Para empezar el estudio de Wakefield esta  basado únicamente en 12 niños (muestra que para la prevalencia de autismo es por demás insuficiente), de ellos él señala encontrar que 9 presentan autismo, cuando según la revista BMJ mintió y que únicamente uno de los pacientes contaba con el diagnóstico, para ello esta otra prestigiosa publicacion británica publicará una serie de artículos que pretenden desmoronar el maquiavélico fraude antivacunas. Citando nuevamente a Luis Alfonso Gámez “El grupo de sabios (GMC) destaca que el médico no sólo carecía de cualificación necesaria para hacer el estudio, sino que además nunca obtuvo autorización del comité de ética del centro donde trabaja. Diez de los coautores del artículo original se retractaron en el 2004 y la revista The Lancet acabó por poner en duda sus conclusiones

Following the judgment of the UK General Medical Council’s Fitness to Practise Panel on Jan 28, 2010, it has become clear that several elements of the 1998 paper by Wakefield et al1 are incorrect, contrary to the findings of an earlier investigation.2 In particular, the claims in the original paper that children were “consecutively referred” and that investigations were “approved” by the local ethics committee have been proven to be false. Therefore we fully retract this paper from the published record.

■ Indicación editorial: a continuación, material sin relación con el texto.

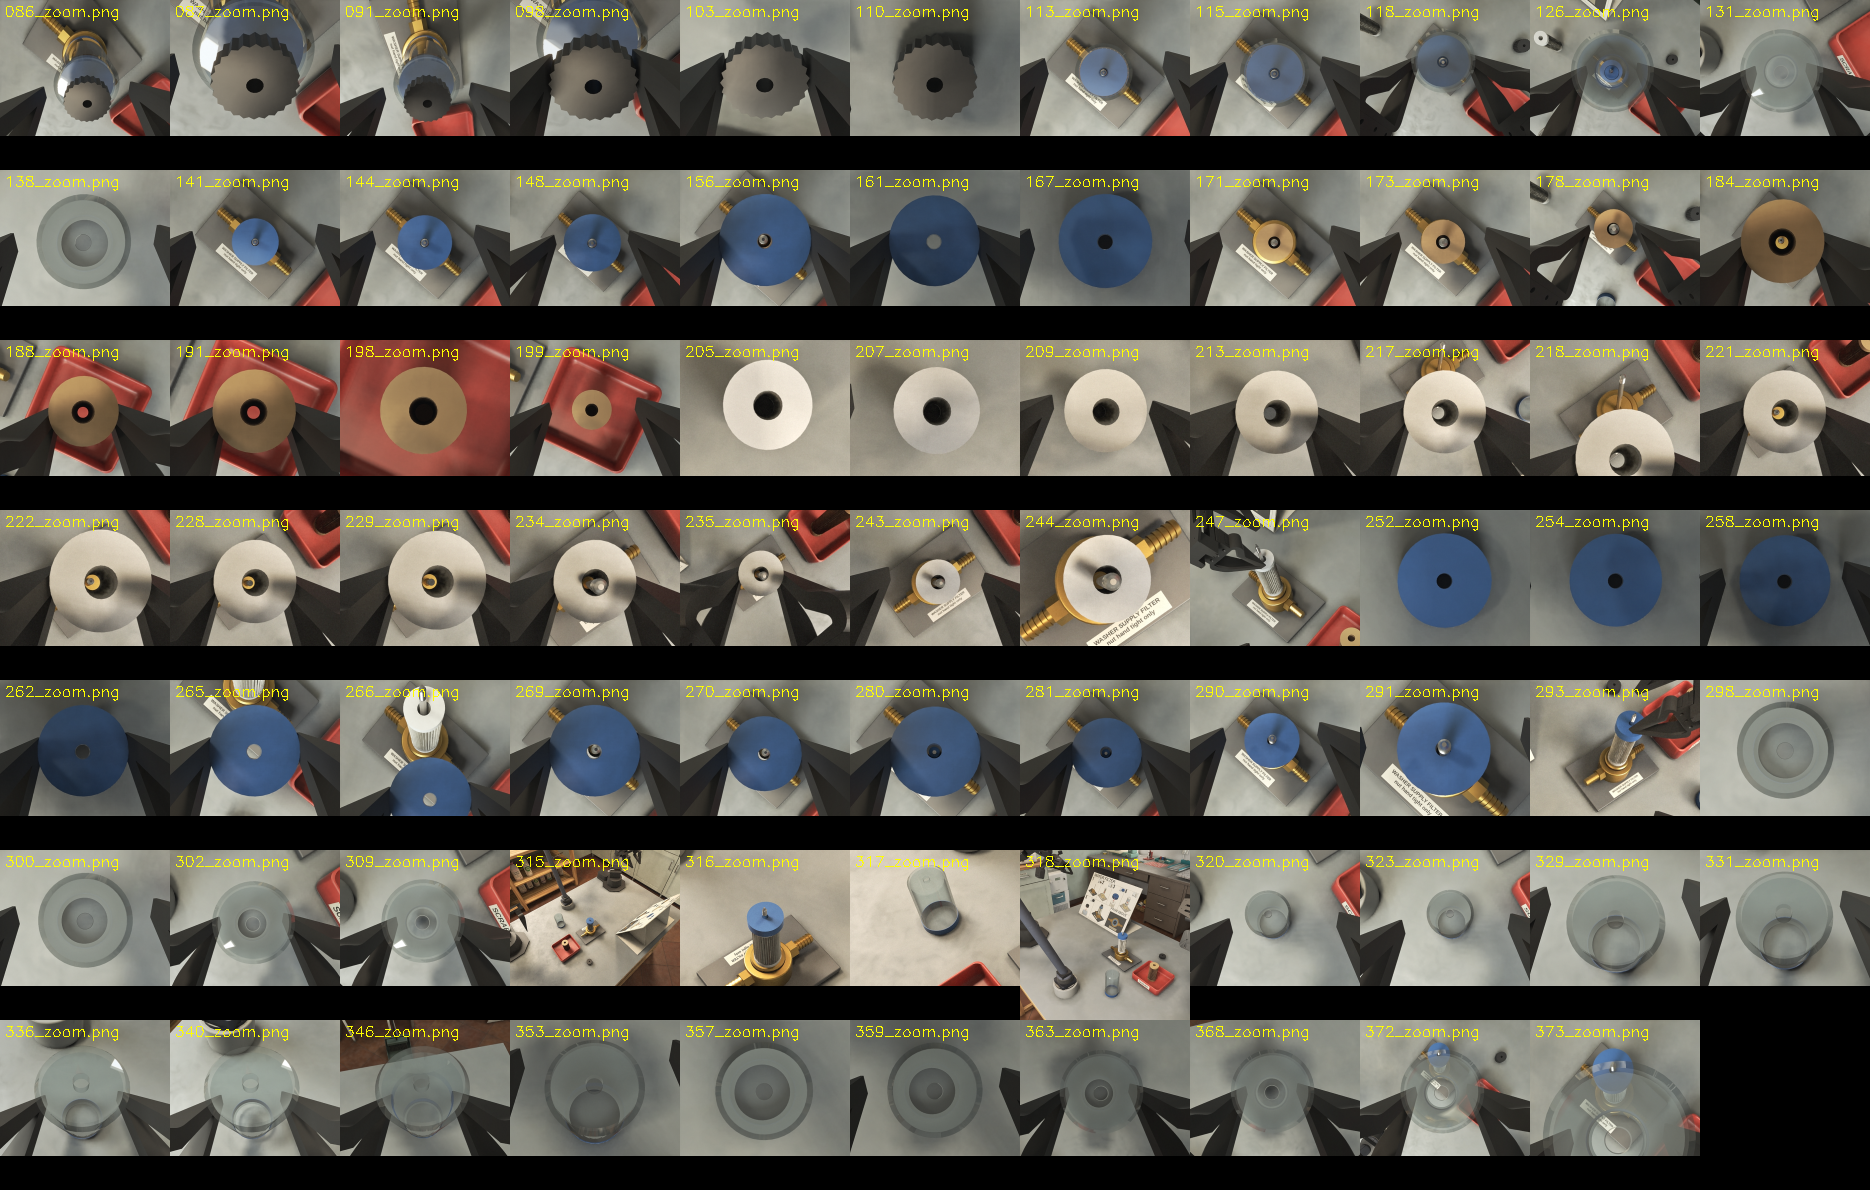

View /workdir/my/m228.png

Fuente: The Lancet 2010;375(9713):445 DOI: 10.1016/S0140- 6736(10)60175-4 PMID: 20137807

Para el colmo, se ha descubierto que los pacientes fueron seleccionados de entre familias relacionados a grupos y asociaciones antivacunas, y aparentemente auspiciado por abogados que pretendían demandar a farmaceúticas fabricantes de vacunas, según señala ‘Irreductible’ en Amazings.es.

El mismo ‘Irreductible’ señala algo que me resulta interesante, en casi todos estos casos de fraude con implicaciones masivas, el común denominador es la negación, resulta imposible debatir con los seguidores de una posición como el movimiento antivacunas, no les interesa el rigor científico de la investigación, simplemente actúan bajo el velo de la fe, incapaces de cuestionar a su gran líder, a lo qué me surge la pregunta, ¿qué diferencia hay entre los que se niegan a vacunar a sus hijos y los suicidas de Jonestown en 1978 entre muchos otros? Desde la implementación de la vacuna en el mundo, se ha reducido en forma importante (casí un 95% en forma general) la incidencia de casos y con ello la mortalidad.

Ya hemos mencionado que todos somos víctimas del fraude y que la Ciencia no es la excepción, mi pregunta es ¿qué están haciendo las publicaciones científicas que tantos casos y tan graves se están filtrando? Digo, hay que saber muy poco de metodología de la investigación para saber que un estudio de la índole que pretendía Wakefield, requeriría de una muestra mayor para ser estadísticamente sustentable, es más si yo quisiera demostrar su misma hipótesis basta con estudiar a los pacientes con autismo, estoy seguro que una inmensa mayoría estará vacunado sí, así como también un amplio grupo de personas que no la tienen y maquillarlo, como lo hizo el autor según investigaciones de Brian Deear (periodista que se ha encargado de seguir y desenmascarar a Wakefield), pero al menos el fraude pudo haber sido un poco más elaborado.  La verdad es que me sorprende que se haya escapado del análisis lógico y sencillo de un Comité de Investigación y Editorial como el The Lancet, tan difícil me es de creer, que se presta para pensar que hubo algún implicado en el fraude.